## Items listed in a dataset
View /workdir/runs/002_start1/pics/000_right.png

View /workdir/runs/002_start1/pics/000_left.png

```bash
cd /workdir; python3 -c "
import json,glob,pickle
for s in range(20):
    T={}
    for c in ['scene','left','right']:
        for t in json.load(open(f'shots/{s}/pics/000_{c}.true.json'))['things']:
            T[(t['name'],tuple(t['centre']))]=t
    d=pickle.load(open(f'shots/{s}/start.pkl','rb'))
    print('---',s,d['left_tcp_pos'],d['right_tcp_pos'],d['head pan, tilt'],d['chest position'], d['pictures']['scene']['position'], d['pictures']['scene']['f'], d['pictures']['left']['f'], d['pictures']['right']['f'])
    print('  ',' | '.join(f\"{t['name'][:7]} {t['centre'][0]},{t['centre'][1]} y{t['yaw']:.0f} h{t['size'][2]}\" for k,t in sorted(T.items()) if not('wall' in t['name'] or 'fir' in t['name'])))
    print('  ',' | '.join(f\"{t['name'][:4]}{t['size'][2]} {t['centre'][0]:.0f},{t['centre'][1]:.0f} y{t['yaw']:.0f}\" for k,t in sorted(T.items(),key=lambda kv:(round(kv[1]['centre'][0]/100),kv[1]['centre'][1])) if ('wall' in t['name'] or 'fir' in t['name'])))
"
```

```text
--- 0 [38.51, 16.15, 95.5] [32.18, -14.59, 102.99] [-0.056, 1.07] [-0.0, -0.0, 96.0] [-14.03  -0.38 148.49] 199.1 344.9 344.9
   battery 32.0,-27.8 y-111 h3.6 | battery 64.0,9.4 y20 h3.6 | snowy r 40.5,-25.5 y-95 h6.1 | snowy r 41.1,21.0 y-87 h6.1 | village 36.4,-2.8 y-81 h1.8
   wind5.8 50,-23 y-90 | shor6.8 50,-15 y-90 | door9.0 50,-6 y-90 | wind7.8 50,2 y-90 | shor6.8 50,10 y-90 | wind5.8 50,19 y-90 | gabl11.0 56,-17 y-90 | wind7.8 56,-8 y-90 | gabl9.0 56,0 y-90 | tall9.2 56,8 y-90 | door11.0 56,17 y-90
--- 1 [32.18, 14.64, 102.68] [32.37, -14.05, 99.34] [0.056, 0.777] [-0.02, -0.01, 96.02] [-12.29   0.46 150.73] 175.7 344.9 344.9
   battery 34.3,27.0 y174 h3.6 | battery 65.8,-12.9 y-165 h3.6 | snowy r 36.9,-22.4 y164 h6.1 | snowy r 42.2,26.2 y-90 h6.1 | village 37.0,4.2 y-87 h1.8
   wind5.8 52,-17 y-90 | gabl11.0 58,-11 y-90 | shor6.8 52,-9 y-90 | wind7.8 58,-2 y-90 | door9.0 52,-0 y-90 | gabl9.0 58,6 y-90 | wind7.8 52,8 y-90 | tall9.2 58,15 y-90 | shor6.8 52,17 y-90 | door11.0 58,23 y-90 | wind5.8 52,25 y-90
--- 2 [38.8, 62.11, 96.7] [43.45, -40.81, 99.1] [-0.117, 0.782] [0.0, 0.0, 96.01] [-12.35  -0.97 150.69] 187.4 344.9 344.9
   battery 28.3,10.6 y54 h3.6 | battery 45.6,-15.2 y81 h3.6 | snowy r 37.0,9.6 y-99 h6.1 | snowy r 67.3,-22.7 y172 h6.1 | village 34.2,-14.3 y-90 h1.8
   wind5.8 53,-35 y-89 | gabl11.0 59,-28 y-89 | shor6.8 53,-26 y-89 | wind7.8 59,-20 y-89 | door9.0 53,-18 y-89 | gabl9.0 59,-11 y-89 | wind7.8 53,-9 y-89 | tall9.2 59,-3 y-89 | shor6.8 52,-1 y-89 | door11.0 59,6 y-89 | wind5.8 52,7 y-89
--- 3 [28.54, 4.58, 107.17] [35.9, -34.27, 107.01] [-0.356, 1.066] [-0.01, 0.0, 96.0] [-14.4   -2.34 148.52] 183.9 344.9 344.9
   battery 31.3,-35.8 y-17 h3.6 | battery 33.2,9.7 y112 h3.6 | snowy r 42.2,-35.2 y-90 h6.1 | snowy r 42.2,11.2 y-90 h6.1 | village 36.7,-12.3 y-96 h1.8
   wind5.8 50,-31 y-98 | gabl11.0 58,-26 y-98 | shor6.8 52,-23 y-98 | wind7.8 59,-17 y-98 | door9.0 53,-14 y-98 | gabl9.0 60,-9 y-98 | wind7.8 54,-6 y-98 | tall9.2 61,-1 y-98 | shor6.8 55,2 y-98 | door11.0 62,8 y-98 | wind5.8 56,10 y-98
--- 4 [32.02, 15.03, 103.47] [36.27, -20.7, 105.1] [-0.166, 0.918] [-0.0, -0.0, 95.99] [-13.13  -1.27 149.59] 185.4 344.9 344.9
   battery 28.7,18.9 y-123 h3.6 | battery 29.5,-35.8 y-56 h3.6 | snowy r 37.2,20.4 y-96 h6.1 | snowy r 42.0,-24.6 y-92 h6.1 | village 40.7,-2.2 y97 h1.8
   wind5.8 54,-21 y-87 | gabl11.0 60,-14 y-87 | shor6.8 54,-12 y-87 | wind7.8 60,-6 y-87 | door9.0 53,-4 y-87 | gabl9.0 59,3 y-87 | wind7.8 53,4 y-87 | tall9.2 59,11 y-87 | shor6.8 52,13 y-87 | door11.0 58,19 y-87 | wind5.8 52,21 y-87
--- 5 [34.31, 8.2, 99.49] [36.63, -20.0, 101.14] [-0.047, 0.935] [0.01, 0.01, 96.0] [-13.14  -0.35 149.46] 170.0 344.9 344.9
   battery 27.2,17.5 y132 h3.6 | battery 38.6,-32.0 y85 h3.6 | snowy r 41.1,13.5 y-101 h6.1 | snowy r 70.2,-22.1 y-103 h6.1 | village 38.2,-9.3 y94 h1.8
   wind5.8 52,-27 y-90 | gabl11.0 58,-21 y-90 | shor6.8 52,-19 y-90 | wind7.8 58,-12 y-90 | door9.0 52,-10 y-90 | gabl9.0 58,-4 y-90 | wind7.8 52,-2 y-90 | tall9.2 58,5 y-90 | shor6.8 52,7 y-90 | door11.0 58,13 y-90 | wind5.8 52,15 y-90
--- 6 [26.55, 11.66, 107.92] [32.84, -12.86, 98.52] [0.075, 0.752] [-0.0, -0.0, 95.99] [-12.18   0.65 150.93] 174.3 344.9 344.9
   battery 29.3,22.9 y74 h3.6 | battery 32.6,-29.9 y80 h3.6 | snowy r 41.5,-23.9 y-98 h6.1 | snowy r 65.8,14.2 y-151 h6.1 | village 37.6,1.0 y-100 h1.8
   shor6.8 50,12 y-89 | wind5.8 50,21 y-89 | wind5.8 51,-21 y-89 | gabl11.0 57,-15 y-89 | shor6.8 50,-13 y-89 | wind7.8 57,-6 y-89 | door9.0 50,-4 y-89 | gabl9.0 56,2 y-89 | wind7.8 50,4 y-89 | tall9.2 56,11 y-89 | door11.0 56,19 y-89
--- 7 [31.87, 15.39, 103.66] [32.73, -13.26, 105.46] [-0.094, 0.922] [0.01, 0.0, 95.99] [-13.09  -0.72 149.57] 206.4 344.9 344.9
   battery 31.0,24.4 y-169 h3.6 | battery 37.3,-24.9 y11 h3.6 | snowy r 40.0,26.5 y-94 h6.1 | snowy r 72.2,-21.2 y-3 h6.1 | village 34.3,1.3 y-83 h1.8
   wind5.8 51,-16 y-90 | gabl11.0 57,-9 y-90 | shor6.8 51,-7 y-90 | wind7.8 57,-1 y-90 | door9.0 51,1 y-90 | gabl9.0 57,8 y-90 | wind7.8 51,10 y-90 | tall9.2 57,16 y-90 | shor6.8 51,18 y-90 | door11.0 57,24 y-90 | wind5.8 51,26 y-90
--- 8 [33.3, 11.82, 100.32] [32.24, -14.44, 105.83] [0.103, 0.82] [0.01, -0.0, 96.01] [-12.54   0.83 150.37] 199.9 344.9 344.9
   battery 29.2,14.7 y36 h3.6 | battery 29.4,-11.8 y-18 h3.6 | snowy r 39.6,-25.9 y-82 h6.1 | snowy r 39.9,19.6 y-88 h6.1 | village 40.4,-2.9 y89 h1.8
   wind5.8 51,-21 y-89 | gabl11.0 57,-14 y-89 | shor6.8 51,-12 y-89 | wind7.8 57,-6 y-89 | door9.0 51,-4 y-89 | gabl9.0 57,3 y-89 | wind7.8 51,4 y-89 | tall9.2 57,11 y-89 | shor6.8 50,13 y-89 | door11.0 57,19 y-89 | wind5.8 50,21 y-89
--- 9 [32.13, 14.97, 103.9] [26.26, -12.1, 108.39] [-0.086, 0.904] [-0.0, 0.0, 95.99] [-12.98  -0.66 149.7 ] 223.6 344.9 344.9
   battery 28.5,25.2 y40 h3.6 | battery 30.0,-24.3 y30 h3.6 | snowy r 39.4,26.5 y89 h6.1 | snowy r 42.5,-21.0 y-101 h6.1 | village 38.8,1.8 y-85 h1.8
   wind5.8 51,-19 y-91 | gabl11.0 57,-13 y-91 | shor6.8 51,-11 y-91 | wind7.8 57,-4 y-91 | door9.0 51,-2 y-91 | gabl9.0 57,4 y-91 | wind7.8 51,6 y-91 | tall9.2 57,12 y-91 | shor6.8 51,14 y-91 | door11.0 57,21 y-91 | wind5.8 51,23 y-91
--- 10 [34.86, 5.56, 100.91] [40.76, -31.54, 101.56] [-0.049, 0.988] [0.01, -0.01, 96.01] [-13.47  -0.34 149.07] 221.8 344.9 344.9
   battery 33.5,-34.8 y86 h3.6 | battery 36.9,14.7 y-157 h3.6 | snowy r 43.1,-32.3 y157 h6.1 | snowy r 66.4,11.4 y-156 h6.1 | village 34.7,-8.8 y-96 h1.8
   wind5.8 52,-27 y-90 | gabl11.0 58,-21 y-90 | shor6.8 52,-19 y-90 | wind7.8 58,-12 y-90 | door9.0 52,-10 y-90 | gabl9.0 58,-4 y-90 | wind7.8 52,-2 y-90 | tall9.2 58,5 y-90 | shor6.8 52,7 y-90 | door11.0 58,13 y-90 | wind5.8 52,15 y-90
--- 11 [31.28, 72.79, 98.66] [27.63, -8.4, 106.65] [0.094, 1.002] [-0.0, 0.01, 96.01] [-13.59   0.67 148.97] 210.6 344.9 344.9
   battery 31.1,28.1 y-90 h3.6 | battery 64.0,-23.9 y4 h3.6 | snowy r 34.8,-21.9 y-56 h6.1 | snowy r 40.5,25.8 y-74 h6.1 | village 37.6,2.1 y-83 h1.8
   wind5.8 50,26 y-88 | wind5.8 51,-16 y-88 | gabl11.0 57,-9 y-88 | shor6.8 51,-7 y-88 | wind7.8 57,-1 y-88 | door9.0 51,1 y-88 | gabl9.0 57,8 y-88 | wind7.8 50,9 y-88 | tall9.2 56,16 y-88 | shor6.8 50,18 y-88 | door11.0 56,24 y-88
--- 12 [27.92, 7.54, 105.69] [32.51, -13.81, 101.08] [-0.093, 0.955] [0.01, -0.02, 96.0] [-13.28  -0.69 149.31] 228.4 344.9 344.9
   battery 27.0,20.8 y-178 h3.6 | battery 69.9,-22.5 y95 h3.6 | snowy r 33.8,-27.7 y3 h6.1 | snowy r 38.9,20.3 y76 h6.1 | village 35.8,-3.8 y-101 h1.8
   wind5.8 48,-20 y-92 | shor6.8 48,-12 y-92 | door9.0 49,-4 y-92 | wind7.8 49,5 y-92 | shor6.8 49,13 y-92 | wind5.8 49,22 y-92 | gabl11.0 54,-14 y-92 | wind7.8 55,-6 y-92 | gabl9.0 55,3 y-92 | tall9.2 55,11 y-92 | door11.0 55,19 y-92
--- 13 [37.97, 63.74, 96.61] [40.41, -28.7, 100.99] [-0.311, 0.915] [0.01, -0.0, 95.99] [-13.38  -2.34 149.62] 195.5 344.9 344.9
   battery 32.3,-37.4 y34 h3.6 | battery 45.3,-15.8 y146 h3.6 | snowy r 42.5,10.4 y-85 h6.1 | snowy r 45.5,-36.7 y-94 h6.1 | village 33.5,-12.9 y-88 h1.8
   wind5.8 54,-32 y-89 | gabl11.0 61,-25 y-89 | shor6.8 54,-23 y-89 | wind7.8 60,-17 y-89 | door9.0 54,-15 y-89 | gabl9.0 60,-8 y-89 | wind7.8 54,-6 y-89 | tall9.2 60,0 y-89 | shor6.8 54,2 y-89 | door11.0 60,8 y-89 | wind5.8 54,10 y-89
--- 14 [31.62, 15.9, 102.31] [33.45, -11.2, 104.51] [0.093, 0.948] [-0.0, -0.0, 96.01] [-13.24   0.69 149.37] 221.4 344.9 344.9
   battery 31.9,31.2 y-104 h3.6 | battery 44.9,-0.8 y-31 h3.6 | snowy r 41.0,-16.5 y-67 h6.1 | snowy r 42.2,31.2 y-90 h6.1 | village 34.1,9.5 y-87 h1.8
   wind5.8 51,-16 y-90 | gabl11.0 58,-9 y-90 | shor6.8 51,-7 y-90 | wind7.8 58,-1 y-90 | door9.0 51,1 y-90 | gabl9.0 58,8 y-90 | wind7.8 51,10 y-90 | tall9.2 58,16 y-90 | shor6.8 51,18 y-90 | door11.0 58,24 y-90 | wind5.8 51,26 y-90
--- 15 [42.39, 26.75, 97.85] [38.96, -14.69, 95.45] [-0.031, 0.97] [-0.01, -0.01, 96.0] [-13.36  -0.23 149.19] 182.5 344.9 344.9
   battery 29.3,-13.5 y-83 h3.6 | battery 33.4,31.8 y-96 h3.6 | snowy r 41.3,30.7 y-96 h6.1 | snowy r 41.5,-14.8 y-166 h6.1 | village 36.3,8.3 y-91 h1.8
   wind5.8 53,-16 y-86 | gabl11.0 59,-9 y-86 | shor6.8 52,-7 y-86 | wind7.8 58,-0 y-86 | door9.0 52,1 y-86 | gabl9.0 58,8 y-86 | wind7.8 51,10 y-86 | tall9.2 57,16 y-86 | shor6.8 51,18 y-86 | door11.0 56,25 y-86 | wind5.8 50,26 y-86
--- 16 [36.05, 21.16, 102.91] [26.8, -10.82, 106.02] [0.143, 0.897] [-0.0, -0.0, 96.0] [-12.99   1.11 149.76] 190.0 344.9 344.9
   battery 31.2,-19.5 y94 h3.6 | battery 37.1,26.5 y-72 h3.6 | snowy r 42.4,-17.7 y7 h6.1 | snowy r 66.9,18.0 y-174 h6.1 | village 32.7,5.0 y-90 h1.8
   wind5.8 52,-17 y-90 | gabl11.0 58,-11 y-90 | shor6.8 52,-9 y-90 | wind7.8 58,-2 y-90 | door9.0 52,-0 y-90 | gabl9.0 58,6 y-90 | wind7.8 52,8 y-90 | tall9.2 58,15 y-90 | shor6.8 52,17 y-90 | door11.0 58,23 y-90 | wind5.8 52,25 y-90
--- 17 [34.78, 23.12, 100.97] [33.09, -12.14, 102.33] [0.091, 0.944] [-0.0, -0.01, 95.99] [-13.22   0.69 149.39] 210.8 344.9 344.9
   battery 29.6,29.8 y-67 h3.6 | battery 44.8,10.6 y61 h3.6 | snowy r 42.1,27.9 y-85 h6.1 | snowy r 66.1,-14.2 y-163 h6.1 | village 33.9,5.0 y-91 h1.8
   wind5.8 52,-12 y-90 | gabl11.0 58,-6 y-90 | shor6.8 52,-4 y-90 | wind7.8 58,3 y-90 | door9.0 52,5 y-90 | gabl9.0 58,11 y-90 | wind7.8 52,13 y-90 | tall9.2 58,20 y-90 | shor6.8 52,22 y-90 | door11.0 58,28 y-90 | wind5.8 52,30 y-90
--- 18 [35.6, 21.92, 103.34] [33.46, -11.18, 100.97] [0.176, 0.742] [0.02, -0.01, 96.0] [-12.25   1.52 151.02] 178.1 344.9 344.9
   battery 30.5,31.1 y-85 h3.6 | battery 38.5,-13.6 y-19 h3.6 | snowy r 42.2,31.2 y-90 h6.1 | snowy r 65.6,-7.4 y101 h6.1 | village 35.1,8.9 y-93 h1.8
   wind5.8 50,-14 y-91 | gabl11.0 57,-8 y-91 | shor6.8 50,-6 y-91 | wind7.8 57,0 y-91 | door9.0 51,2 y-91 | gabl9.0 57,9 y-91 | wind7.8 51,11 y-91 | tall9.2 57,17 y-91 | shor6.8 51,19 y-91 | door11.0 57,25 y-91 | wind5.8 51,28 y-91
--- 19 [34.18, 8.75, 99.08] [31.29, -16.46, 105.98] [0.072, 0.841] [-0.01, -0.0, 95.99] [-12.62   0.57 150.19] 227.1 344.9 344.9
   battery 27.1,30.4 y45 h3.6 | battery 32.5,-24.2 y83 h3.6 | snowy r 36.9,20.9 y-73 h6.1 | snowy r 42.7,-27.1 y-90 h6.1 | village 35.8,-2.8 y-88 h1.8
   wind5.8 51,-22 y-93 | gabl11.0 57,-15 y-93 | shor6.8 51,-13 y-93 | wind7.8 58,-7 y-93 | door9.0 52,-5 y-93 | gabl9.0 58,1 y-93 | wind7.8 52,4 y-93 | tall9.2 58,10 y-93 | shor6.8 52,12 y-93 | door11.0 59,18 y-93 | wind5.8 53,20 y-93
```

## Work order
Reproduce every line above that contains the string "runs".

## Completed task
View /workdir/runs/002_start1/pics/000_right.png
View /workdir/runs/002_start1/pics/000_left.png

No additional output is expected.